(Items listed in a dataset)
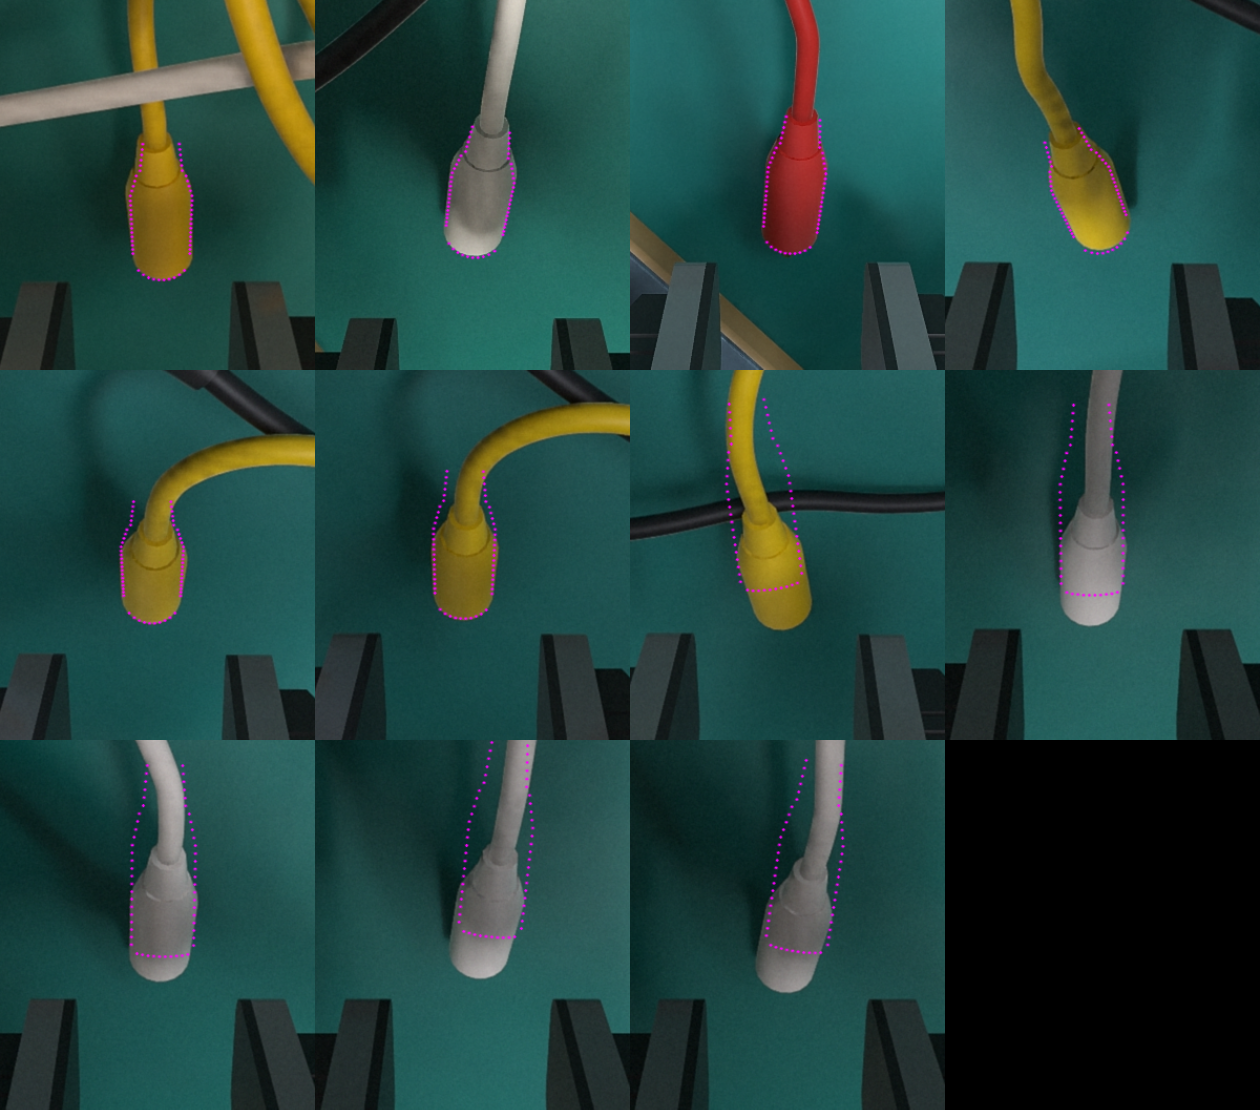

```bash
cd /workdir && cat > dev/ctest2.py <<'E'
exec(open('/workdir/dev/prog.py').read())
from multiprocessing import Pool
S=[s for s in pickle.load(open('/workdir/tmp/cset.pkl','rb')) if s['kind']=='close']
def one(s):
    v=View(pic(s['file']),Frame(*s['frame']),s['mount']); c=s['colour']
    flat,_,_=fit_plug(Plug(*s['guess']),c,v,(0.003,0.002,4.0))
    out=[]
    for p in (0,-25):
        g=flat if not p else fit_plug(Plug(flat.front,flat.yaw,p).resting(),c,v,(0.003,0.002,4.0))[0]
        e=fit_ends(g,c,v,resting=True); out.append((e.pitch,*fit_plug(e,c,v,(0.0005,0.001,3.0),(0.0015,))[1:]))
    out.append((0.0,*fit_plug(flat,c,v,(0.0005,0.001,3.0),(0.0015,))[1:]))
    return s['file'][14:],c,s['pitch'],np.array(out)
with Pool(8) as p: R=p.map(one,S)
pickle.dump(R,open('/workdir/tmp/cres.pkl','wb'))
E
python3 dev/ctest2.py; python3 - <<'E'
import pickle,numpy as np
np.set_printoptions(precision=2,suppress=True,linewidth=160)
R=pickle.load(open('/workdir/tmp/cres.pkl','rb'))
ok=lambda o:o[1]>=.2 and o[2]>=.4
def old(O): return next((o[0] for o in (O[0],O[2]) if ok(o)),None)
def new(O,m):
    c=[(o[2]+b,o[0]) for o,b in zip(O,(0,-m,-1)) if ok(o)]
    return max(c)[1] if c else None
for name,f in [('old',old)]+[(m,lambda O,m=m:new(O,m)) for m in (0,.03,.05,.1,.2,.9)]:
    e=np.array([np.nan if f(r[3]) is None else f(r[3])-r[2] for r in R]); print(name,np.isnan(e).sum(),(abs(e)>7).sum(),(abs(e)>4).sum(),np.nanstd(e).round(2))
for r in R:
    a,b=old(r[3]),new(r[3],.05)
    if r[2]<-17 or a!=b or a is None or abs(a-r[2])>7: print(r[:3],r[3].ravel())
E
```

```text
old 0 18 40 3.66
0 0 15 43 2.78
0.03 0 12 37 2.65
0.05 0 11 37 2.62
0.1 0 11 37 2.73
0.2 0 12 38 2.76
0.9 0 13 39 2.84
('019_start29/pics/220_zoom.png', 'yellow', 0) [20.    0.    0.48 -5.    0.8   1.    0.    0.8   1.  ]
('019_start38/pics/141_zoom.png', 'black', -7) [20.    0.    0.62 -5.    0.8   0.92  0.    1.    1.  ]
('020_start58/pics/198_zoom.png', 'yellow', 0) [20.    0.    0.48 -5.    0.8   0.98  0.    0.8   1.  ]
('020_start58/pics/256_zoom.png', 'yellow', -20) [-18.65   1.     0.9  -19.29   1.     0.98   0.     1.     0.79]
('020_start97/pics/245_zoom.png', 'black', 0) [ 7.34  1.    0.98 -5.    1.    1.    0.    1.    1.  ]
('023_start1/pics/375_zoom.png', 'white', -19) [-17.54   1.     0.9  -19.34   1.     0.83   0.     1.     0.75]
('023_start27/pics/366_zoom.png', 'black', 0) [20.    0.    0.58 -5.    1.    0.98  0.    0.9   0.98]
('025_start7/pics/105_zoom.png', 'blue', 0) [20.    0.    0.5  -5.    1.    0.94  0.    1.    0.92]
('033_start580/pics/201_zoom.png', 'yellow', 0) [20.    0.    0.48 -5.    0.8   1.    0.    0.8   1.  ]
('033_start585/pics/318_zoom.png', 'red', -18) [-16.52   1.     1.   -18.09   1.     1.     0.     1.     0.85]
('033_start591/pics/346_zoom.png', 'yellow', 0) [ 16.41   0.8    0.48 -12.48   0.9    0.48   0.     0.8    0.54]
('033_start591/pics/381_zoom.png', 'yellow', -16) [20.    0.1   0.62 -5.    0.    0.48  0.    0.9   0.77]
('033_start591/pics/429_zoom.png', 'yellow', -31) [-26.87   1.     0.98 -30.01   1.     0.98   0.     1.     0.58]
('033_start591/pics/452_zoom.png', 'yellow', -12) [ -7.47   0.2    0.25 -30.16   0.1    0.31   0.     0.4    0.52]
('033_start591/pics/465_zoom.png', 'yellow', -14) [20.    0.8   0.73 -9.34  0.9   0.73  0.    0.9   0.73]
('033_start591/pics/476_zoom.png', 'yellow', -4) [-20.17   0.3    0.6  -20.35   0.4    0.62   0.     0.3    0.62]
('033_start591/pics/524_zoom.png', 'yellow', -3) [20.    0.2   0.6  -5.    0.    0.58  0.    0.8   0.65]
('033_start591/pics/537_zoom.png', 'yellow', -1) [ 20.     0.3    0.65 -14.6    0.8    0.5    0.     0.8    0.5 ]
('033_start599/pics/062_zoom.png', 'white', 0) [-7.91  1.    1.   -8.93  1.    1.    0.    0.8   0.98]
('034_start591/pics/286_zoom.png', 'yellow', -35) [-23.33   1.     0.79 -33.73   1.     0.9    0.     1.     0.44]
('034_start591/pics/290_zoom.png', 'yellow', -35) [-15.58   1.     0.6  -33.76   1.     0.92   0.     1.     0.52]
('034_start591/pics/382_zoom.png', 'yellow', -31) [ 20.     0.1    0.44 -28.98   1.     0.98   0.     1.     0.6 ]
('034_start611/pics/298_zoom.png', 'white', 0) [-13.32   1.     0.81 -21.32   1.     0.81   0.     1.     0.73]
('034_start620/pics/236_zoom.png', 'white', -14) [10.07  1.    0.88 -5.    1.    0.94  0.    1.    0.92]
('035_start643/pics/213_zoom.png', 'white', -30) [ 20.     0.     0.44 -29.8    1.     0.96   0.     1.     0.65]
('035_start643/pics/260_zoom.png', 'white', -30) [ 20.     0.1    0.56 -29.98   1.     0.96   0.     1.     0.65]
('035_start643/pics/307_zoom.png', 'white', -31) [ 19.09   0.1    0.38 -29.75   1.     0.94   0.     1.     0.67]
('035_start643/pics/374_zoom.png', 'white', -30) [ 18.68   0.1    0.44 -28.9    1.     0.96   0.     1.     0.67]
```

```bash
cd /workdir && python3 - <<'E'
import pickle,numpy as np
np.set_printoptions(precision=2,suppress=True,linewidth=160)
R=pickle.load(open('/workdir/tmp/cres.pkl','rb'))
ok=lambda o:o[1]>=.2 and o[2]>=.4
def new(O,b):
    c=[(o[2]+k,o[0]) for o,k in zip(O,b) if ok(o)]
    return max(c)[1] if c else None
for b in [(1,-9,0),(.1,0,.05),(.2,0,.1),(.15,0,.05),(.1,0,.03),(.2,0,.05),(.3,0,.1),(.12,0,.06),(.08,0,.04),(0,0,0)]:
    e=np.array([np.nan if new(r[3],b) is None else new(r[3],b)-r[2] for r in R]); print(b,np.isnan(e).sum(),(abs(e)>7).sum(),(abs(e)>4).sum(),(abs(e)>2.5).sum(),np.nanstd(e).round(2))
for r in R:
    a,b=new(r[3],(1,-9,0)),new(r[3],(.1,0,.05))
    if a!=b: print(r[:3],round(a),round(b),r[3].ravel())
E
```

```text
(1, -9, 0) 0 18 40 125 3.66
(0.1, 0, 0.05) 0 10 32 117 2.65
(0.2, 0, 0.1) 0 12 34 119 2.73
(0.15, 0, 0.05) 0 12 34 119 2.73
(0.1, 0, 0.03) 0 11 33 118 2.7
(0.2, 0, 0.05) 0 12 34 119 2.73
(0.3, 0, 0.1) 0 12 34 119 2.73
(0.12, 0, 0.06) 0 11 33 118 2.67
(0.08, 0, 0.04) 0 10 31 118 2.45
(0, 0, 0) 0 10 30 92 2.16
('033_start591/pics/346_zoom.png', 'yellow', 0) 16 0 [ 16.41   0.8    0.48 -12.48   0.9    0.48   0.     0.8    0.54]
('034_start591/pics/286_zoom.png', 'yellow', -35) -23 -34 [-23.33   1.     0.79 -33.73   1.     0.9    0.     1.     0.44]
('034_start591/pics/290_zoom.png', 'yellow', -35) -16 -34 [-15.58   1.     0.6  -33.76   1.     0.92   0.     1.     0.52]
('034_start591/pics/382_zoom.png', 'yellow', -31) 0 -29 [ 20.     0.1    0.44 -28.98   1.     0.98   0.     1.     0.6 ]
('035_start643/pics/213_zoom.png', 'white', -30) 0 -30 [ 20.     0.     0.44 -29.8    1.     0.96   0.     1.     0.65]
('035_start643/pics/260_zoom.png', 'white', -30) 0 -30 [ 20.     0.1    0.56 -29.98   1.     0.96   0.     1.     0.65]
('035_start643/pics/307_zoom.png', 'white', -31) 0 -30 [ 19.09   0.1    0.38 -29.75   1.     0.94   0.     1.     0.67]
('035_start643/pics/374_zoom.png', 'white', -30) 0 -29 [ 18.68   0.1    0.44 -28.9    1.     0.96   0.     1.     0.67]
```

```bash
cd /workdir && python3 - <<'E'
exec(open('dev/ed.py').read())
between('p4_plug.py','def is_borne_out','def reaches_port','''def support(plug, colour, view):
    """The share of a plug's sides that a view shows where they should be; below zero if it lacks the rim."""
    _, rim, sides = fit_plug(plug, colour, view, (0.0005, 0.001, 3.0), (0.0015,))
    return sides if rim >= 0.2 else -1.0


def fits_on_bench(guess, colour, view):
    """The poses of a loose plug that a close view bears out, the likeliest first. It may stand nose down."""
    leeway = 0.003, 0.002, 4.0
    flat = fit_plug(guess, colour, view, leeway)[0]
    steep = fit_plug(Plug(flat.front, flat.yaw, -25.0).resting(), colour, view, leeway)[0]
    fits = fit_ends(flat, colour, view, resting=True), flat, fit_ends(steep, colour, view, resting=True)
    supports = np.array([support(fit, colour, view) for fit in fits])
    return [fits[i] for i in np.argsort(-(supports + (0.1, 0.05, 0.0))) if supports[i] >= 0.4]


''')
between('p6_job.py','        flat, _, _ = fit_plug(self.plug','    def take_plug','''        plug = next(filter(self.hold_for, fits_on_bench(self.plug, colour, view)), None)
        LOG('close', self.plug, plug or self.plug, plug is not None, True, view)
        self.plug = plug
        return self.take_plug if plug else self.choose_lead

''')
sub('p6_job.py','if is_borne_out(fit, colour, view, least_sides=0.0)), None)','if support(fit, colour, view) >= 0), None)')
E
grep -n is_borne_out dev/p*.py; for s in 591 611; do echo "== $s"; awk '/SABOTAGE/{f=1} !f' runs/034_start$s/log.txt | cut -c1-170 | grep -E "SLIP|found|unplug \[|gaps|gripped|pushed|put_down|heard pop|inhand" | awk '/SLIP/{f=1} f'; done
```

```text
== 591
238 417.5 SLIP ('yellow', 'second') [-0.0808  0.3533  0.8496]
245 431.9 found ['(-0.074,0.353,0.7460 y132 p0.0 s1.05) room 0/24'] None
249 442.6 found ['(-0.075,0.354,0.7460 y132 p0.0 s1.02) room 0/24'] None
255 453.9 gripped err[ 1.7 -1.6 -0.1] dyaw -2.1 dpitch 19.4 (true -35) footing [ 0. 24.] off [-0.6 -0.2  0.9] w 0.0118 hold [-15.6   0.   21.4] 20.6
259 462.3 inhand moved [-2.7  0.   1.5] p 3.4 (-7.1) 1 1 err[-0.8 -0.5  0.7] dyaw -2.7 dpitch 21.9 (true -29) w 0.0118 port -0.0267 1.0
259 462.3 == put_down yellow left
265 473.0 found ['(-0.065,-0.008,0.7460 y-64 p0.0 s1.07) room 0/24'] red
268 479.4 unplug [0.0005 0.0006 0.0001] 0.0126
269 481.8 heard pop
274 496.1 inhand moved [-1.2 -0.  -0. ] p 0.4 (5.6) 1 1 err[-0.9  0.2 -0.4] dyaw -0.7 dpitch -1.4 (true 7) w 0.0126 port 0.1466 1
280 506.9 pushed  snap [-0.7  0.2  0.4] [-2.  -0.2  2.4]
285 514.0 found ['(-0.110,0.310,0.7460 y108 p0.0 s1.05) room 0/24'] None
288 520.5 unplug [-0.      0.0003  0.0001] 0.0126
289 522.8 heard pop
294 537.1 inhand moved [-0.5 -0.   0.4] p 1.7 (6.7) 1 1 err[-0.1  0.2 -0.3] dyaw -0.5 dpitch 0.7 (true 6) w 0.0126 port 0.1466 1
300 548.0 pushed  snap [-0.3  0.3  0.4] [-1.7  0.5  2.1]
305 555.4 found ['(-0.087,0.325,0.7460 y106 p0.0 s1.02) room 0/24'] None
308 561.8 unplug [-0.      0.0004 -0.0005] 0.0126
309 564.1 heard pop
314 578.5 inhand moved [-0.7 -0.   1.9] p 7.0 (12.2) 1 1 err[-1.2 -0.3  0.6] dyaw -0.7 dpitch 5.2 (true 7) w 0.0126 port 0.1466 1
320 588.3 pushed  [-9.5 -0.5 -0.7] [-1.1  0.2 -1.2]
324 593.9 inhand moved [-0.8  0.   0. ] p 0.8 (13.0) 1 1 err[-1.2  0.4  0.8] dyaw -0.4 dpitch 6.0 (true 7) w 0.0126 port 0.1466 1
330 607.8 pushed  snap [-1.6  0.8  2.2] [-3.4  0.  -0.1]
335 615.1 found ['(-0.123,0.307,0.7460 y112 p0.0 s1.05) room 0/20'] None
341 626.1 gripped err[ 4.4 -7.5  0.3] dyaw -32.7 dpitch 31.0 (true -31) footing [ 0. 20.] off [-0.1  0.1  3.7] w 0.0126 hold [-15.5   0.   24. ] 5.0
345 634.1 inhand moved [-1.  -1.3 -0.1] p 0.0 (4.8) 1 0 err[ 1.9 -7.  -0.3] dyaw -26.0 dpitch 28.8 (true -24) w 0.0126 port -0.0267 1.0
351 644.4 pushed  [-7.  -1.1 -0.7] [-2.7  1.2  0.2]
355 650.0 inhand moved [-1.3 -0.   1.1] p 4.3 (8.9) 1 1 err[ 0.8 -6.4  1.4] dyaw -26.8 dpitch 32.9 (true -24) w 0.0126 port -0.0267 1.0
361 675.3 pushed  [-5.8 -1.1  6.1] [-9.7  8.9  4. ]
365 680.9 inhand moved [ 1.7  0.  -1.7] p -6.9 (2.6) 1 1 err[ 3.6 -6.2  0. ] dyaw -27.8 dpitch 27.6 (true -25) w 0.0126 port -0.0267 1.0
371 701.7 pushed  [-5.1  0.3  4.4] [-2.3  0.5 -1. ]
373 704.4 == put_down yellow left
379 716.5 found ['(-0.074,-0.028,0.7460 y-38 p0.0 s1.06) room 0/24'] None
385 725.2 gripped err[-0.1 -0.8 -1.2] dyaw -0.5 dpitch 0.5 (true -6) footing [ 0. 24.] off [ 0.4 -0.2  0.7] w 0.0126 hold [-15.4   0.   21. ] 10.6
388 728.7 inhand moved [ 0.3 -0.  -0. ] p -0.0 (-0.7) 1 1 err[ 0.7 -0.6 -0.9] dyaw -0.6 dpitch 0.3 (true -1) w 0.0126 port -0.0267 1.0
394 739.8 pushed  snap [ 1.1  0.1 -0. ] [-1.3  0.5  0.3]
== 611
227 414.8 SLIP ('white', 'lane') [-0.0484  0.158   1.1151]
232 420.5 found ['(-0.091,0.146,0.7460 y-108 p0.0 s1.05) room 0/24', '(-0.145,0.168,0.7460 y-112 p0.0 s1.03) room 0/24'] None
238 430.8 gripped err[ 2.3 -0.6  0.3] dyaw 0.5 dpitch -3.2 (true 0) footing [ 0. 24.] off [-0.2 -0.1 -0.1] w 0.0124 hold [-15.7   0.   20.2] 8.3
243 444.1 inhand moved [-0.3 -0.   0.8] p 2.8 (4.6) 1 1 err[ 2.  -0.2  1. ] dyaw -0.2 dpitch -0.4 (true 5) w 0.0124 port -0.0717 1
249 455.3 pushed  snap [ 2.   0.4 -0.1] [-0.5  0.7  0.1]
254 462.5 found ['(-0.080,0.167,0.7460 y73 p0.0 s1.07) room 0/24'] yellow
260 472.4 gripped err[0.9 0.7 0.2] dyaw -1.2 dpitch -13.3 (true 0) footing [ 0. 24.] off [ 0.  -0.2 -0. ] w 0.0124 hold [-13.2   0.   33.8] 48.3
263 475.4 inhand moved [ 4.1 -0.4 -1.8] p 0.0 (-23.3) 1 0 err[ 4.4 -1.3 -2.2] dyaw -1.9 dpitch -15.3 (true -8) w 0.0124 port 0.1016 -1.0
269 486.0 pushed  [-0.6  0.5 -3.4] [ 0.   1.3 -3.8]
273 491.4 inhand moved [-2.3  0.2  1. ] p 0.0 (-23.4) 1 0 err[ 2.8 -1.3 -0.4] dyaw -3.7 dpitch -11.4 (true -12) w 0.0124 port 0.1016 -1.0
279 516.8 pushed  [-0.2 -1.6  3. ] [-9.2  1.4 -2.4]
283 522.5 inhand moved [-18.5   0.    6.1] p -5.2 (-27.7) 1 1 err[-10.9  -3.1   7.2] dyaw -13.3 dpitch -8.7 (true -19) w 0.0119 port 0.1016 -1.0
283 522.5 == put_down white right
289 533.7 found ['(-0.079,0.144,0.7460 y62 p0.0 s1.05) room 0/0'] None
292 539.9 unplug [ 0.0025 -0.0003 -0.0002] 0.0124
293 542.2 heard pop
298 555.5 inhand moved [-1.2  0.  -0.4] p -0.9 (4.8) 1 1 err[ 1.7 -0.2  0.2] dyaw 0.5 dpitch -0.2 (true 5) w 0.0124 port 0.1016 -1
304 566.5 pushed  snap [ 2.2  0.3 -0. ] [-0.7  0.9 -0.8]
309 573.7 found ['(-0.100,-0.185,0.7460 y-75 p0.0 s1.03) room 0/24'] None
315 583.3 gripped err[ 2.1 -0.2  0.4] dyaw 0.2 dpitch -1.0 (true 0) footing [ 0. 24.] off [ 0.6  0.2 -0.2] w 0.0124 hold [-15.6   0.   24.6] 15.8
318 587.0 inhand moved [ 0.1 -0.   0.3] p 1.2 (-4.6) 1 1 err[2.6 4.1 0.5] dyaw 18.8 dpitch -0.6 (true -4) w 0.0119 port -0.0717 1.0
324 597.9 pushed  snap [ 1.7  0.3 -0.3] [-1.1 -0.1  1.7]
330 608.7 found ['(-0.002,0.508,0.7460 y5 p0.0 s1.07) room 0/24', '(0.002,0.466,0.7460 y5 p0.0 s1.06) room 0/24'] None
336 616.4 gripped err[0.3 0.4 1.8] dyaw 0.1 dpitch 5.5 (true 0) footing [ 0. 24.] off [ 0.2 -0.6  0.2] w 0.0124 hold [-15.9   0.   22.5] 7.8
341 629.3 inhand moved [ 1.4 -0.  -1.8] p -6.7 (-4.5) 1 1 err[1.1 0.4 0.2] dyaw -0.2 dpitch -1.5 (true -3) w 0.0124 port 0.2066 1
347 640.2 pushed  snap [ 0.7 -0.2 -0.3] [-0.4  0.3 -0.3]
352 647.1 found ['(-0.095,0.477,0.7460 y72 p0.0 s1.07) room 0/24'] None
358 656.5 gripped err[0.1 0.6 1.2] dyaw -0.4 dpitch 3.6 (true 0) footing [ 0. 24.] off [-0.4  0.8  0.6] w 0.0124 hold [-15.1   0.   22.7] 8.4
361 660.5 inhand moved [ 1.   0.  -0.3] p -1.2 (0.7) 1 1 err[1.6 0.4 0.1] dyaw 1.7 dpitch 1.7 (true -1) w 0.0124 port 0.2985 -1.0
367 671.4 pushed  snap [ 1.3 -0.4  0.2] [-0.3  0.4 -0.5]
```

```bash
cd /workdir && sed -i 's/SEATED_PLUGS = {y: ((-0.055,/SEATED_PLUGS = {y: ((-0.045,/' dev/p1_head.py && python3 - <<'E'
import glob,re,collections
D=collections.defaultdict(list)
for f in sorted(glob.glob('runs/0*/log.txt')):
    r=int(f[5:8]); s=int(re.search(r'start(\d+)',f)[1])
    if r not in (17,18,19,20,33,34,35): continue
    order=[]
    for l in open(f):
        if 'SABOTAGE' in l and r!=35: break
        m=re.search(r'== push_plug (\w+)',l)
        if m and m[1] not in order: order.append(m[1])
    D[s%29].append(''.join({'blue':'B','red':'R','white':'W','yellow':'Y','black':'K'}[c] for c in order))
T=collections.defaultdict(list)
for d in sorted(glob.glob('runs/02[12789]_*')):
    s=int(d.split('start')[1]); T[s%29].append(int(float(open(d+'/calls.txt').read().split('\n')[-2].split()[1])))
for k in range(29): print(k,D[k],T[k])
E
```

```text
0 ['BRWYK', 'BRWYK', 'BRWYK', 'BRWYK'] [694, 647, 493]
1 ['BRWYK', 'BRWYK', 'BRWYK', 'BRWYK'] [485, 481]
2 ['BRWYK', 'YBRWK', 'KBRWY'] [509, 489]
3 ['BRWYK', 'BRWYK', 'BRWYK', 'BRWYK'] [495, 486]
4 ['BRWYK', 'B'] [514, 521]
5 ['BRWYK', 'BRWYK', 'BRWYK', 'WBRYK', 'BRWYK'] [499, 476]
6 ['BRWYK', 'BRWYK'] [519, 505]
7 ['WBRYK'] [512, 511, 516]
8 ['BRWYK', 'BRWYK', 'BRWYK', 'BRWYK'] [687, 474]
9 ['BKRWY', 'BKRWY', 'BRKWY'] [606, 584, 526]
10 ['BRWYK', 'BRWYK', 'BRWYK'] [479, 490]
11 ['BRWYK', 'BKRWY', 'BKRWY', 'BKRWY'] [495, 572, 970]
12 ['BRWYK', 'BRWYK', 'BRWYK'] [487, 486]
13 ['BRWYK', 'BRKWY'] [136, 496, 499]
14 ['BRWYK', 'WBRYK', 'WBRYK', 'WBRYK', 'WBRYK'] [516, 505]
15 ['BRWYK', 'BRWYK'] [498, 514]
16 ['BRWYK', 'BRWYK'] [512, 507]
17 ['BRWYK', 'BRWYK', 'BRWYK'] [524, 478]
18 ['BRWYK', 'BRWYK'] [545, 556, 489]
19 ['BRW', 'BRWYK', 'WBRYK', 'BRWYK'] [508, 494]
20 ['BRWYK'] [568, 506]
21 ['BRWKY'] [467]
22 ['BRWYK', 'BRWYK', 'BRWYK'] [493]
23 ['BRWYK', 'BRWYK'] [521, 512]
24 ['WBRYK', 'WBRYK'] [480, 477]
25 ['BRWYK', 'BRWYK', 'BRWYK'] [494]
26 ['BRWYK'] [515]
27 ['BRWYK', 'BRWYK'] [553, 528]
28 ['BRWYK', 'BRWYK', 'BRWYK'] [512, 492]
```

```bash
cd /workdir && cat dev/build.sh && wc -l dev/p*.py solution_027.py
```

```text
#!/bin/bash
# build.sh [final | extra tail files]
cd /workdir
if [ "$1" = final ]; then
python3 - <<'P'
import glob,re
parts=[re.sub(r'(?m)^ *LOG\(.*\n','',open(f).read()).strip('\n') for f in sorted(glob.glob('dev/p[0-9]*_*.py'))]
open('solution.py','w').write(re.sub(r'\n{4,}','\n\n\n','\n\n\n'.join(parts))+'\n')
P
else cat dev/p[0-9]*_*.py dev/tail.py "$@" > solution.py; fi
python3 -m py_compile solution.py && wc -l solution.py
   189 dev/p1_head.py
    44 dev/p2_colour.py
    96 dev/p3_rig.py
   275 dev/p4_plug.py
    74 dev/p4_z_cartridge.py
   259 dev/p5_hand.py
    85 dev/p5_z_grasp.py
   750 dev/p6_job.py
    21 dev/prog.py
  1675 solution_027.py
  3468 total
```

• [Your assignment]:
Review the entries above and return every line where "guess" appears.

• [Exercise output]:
    flat,_,_=fit_plug(Plug(*s['guess']),c,v,(0.003,0.002,4.0))
def fits_on_bench(guess, colour, view):
    flat = fit_plug(guess, colour, view, leeway)[0]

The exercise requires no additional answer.